Thammasat University, Klong-luang, Pratumtane, 12120, Thailand.
Department of mental health and psychiatric nursing, Faculty of Nursing, Thammasat University, Klong-luang, Pratuntane, 12120, Thailand.
F1000Res. 2024 Feb 28;11:1411. doi: 10.12688/f1000research.127431.3. eCollection 2022.
The COVID-19 pandemic severely affected populations of all age groups. The elderly are a high-risk group and are highly vulnerable to COVID-19. Assistive software chatbots can enhance the mental health status of the elderly by providing support and companionship. The objective of this study was to validate a Thai artificial chatmate for the elderly during the COVID-19 pandemic and floods.
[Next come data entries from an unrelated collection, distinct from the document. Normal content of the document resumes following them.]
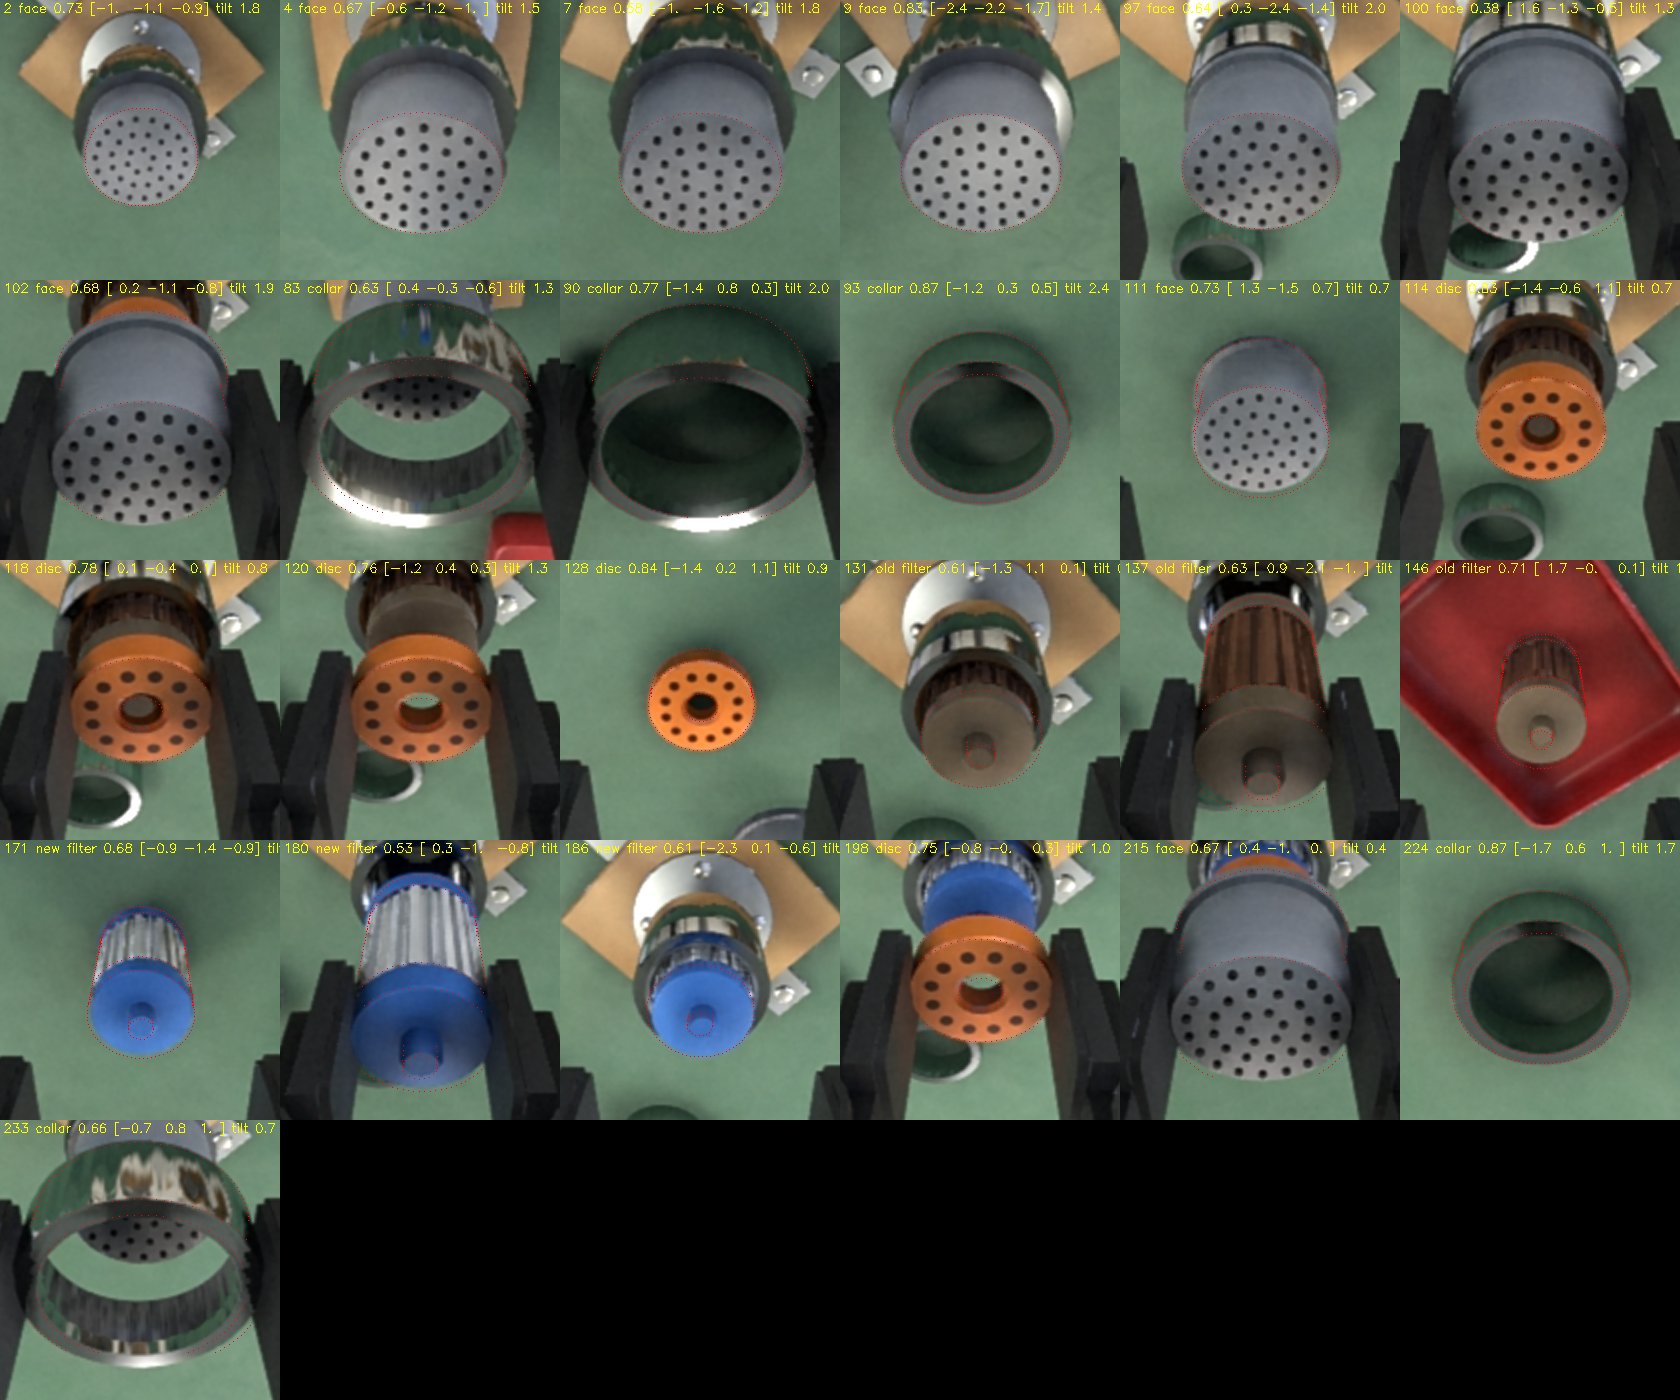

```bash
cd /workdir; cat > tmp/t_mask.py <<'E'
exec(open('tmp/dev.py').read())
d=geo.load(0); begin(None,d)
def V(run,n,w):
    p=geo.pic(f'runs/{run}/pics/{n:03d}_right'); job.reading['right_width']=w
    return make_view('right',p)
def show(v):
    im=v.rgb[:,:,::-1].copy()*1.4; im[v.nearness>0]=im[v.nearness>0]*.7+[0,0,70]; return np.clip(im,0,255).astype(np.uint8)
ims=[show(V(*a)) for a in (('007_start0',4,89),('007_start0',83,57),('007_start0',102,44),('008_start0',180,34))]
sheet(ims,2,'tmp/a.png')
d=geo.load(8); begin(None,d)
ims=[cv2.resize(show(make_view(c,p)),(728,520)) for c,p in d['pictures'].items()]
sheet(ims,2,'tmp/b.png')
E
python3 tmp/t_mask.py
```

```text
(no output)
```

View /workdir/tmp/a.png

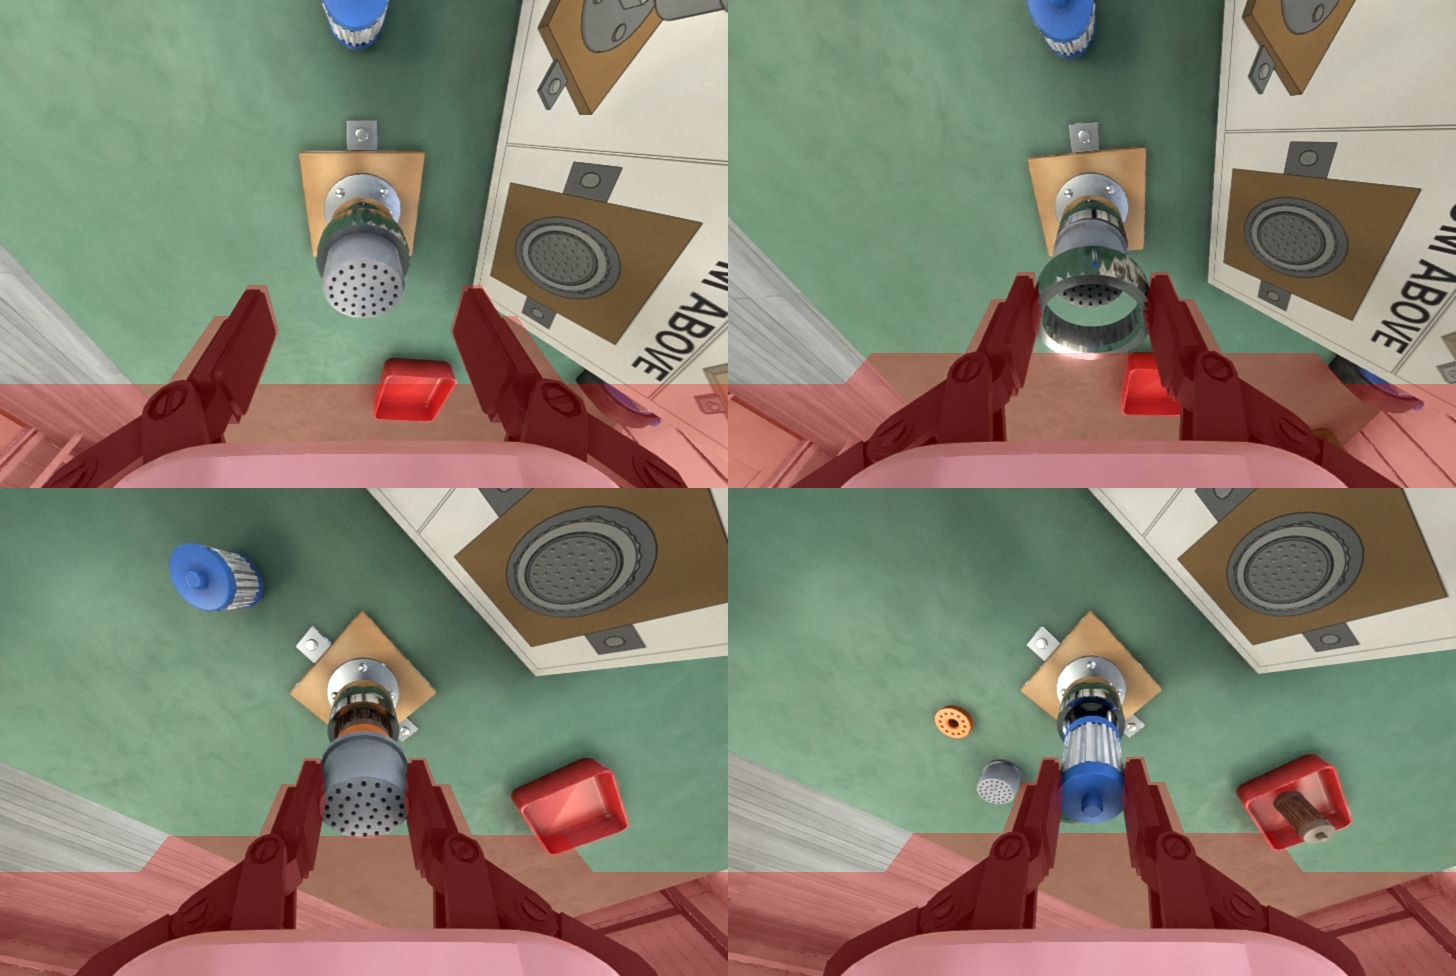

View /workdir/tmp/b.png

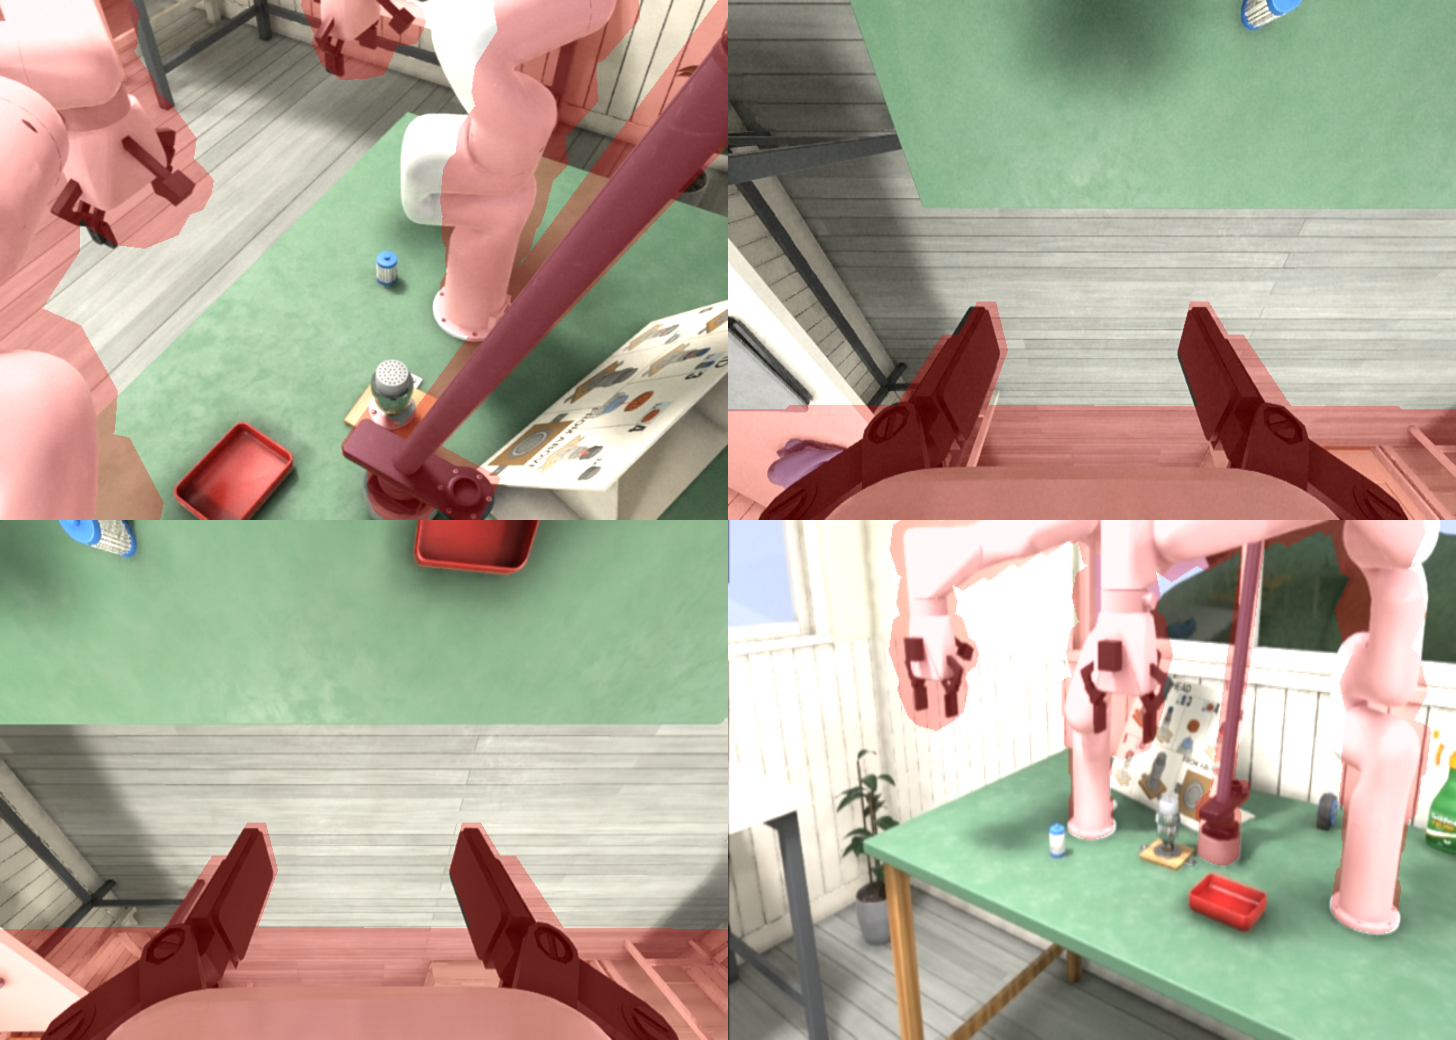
Chatbot design includes the establishment of a dataset and emotional word vectors in which data consisting of emotional sentences were converted into the word vector form using a pre-trained word2vec model. A word vector was then input into a convolutional neural network (CNN) and trained until the model converges using sentence embedding and similarity word segmentation. Sentence vectors were generated by averaging each word vector using an averaged vector method. For approximate similarity matching, the Annoy library was used to create the indices in tree sorting. Data were collected from 22 elderly and assessed by the Post-Study System Usability Questionnaire (PSSUQ).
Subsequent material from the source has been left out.